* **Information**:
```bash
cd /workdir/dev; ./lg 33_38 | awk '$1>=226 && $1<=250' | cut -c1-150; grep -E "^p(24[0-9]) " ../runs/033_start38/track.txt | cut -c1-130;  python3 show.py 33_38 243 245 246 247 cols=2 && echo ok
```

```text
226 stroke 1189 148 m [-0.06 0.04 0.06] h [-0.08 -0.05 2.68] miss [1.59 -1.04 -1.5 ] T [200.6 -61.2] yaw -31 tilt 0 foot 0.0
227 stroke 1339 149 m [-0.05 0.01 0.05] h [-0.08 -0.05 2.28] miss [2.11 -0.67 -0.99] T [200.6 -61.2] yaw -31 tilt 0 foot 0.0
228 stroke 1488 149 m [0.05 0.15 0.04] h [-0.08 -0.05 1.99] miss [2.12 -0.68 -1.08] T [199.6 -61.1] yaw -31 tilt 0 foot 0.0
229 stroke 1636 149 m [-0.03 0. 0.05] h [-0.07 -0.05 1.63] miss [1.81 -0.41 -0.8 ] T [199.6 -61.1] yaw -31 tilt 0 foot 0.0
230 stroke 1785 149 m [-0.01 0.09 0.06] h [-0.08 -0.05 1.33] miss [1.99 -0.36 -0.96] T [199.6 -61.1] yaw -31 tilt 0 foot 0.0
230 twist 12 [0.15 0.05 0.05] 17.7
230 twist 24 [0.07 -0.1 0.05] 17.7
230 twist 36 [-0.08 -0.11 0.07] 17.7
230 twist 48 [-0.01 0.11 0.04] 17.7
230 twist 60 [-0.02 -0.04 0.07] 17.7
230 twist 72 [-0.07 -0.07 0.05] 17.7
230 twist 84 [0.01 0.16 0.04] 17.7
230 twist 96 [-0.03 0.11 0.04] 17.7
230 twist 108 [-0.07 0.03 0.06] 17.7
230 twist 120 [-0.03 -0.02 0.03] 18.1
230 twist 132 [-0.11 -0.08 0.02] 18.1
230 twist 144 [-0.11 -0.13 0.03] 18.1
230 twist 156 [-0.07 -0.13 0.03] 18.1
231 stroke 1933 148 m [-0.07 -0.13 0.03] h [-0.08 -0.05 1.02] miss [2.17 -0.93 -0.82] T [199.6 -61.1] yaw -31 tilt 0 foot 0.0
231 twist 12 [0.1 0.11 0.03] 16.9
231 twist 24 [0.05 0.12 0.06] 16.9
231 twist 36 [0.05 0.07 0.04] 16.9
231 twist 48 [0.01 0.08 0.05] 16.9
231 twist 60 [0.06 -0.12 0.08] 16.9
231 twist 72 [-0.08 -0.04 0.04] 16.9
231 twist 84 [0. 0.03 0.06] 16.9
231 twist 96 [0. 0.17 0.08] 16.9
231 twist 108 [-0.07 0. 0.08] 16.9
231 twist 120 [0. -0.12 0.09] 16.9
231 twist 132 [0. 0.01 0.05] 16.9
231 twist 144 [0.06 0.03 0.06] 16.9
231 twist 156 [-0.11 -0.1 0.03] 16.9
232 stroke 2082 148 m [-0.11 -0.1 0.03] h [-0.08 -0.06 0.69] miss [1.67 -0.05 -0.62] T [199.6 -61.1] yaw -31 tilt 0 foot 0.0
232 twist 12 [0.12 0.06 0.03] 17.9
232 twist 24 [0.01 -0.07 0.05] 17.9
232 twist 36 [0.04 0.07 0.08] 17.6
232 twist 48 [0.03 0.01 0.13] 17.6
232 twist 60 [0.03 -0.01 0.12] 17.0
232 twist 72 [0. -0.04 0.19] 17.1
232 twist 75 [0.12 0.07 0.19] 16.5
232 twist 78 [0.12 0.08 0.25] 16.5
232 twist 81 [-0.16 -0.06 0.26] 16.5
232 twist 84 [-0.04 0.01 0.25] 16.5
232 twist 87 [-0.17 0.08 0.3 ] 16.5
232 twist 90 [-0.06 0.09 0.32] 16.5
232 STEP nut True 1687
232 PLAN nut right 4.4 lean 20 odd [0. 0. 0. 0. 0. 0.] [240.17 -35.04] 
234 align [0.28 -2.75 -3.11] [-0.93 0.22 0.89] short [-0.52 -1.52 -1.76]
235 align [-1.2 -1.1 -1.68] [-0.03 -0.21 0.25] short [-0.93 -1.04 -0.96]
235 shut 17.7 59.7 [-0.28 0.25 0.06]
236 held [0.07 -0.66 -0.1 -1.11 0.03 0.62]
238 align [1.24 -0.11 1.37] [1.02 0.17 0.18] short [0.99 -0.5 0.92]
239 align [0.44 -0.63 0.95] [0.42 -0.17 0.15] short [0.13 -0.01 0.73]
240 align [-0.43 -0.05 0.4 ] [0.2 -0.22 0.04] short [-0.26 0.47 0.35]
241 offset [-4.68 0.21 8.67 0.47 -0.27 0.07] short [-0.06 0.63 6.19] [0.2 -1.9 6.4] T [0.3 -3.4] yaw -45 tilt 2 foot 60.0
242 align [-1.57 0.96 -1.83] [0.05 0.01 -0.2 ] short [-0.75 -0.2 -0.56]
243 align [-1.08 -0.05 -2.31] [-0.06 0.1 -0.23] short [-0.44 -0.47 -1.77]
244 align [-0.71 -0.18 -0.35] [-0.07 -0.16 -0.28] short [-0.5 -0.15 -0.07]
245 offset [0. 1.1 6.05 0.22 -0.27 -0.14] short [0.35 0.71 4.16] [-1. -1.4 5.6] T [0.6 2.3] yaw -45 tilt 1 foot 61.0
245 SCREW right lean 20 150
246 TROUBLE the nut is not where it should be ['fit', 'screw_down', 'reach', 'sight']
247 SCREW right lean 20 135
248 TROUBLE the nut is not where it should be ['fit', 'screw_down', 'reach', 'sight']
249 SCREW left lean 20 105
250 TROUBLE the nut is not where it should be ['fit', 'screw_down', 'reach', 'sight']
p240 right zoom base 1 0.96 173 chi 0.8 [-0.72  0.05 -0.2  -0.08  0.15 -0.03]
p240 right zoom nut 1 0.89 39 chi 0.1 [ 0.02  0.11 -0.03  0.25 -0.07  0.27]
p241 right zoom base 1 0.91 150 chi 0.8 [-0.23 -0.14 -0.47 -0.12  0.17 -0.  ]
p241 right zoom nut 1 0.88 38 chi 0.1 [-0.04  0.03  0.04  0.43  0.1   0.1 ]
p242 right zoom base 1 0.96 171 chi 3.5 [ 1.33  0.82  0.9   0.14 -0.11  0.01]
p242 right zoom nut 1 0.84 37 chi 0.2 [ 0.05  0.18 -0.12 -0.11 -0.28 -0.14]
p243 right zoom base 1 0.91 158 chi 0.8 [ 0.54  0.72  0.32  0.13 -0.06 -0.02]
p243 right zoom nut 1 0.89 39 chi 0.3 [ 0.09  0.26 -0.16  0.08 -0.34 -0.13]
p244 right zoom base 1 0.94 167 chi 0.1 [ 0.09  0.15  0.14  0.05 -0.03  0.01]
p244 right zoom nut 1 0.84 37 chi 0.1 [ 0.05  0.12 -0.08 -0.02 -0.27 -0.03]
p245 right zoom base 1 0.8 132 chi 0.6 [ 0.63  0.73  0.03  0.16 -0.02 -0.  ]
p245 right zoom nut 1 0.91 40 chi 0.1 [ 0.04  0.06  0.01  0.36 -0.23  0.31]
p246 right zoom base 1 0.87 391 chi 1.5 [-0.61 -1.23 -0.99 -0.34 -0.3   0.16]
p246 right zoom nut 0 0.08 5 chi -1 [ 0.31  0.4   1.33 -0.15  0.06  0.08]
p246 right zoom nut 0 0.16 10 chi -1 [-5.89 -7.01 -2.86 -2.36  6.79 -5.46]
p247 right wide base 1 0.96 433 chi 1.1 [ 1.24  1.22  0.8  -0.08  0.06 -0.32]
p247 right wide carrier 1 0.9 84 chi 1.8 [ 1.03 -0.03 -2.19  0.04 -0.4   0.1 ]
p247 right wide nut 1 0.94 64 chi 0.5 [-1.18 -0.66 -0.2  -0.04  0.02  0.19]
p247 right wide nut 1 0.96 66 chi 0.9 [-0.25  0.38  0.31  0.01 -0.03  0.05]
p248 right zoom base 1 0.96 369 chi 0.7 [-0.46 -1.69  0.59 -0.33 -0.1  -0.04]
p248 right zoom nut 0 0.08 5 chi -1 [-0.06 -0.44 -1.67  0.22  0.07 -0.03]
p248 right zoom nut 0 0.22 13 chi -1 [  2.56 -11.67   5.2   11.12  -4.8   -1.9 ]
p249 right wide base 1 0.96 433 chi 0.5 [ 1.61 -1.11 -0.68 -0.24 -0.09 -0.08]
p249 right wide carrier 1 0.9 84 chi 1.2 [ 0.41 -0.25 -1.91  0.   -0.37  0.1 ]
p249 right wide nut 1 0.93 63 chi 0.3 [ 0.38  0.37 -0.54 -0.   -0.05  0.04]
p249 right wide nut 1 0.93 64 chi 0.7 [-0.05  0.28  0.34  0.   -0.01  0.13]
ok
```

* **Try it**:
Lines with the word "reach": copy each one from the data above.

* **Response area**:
246 TROUBLE the nut is not where it should be ['fit', 'screw_down', 'reach', 'sight']
248 TROUBLE the nut is not where it should be ['fit', 'screw_down', 'reach', 'sight']
250 TROUBLE the nut is not where it should be ['fit', 'screw_down', 'reach', 'sight']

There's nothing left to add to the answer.